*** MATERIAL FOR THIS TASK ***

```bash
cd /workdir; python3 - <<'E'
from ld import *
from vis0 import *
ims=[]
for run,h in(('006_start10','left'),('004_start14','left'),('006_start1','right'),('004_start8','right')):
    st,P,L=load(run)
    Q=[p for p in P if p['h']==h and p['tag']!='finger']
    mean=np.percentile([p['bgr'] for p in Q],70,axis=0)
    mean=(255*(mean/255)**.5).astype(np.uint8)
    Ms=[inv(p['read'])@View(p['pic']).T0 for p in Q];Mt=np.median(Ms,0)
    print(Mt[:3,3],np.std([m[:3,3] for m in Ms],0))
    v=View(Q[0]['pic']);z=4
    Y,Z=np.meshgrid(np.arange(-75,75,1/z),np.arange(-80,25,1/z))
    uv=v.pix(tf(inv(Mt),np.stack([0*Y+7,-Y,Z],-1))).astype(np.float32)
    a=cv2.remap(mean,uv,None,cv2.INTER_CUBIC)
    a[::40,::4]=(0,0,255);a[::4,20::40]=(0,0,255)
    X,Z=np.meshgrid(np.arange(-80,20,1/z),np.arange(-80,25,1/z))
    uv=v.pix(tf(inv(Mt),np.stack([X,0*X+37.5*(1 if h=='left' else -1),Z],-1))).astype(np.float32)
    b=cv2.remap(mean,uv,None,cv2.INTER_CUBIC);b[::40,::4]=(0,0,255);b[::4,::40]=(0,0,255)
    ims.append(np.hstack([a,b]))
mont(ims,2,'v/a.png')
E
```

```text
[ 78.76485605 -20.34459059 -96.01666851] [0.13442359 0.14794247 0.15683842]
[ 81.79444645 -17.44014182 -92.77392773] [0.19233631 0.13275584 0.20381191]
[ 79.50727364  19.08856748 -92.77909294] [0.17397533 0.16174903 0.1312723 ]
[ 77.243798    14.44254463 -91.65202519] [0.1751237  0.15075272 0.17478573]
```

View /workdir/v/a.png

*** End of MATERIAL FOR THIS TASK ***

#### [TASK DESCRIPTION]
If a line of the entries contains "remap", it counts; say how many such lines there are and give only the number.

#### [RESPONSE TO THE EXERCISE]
2